Review of 92 in the Shade by Thomas McGuane

Thomas McGuane’s 92 in the Shade (1973) is one of the most distinctive novels to come out of the Key West literary scene, a feverish blend of sunburnt absurdity, lyrical beauty, and existential wandering. On the surface, it’s the story of Thomas Skelton, a drifting, disenchanted young man who decides to become a flats–fishing guide in the Florida Keys—an ambition that entangles him with a rival guide and draws him into a violent, almost mythic conflict. But plot is rarely the point in McGuane’s early work. What matters is the mood, the manic comedy, and the raw sensory intensity of the world he conjures.

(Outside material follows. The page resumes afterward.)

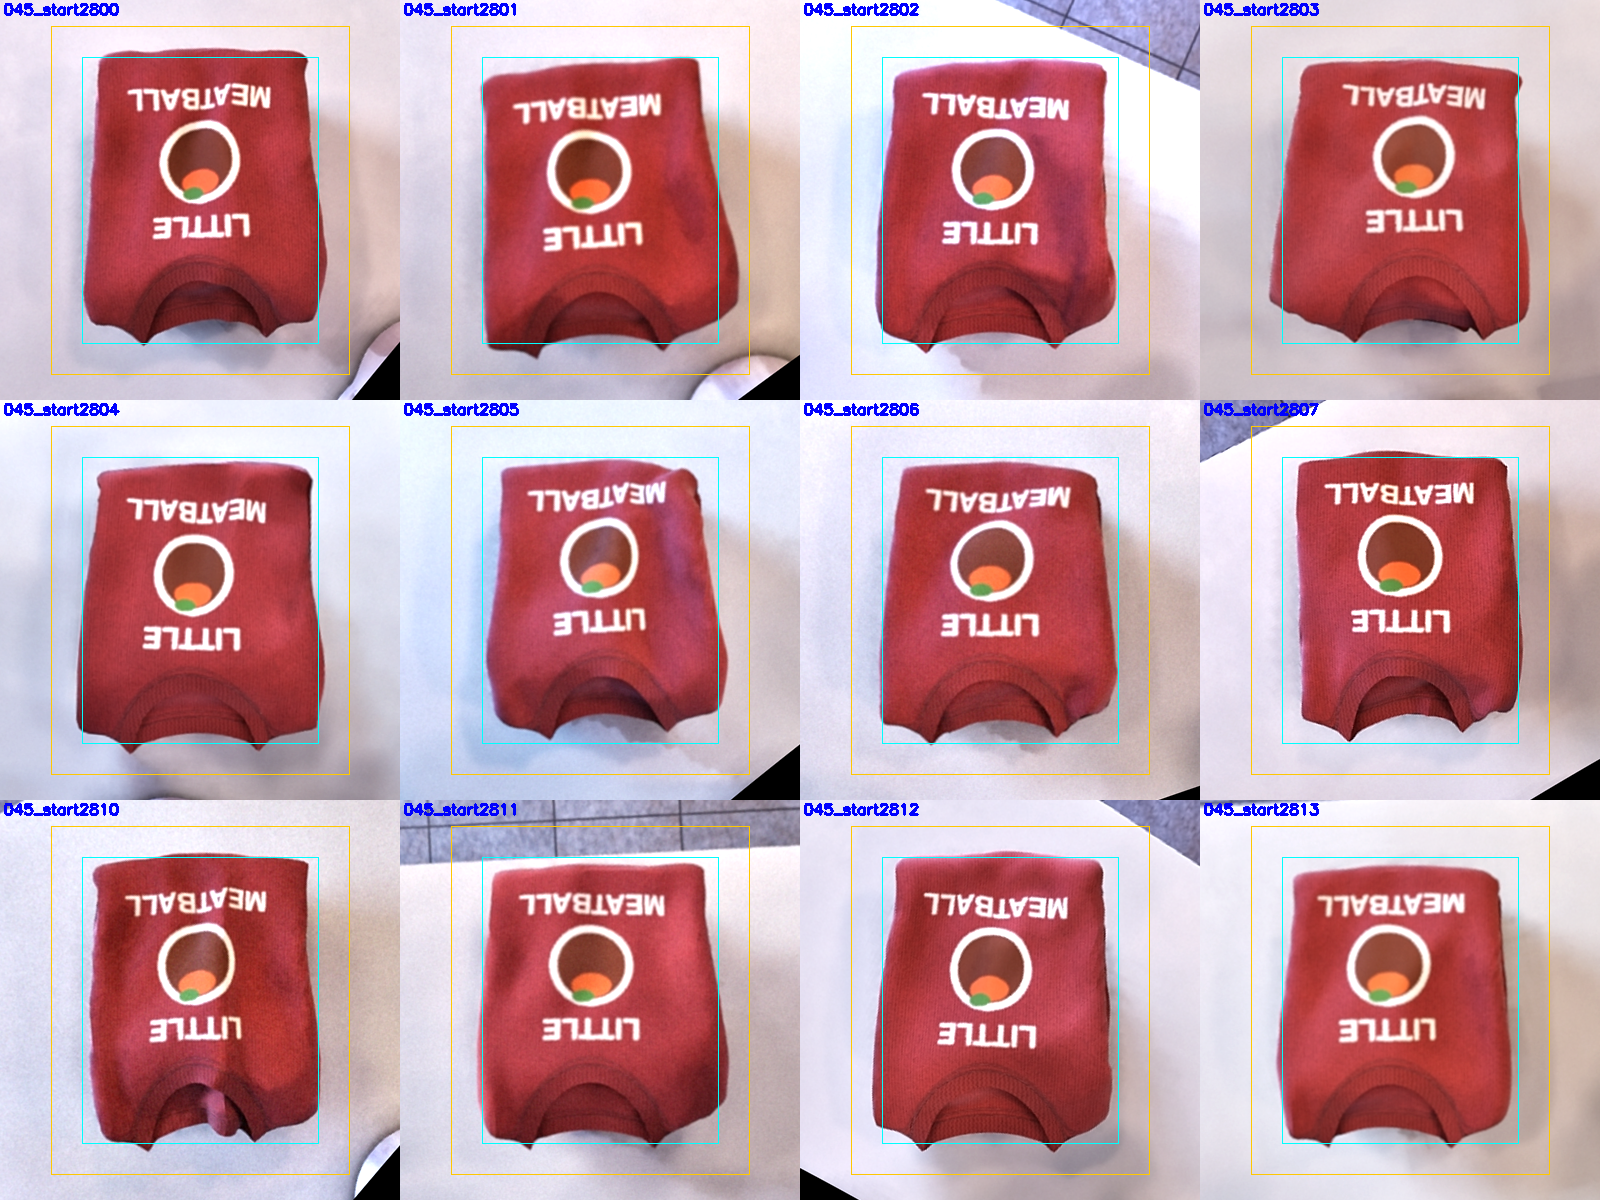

The novel reads like Key West itself: hot, unruly, seductive, and a little dangerous. McGuane captures both the romance and the rot of the islands—the guiding culture, the bars, the hustlers, the reefs and mangroves, the feeling that life is simultaneously drifting and accelerating. The book has the energy of a youthful writer pushing every boundary of voice and form, and because of that, it still feels startlingly modern.

McGuane vs. Hemingway: Two Florida Writers, Two Different Universes

Though both authors share an association with Key West, McGuane’s prose could not be further from Hemingway’s. Where Hemingway is sparse, declarative, and deceptively simple, McGuane is lush, abstract, and exuberantly verbose. Hemingway pares sentences down to the bone; McGuane pours on language until it almost vibrates.

  • Hemingway gives you a clean horizon line: short sentences, physical action, moral pressure created through omission.

  • McGuane gives you a psychic heatwave: tangled metaphor, surreal humor, and descriptions that thrum with color, sensation, and emotional distortion.

Reading McGuane can feel like stepping from the stillness of early morning water into a full noon blaze—his prose is humid, dense, and sometimes overwhelming. He writes as though intoxicated by the sensory world, insisting that every detail pulse with life, danger, and strangeness.

This difference is often what divides readers. Admirers of Hemingway’s minimalism sometimes find McGuane’s sentences too “busy,” too saturated with imagery, too deliberately abstract. But in 92 in the Shade, that style is precisely what gives the novel its identity. It’s not supposed to be clean; it’s supposed to feel like the delirium of heat, salt, ambition, and youthful recklessness.

Verdict

92 in the Shade is a novel that could only have been written in the Key West of the early 1970s, when McGuane and his circle—Harrison, Brautigan, Buffett, de la Valdene—were forging a new kind of American coastal mythology. It is funny, sad, violent, surreal, and unforgettable. It’s not an easy book, but its difficulty is part of its reward. McGuane captures something essential about youthful ambition, the seduction of the sporting life, and the manic brightness of the Florida Keys.

For readers willing to immerse themselves in its heat and hallucination, 92 in the Shade remains one of the most original American novels of its generation—and arguably McGuane’s most iconic work.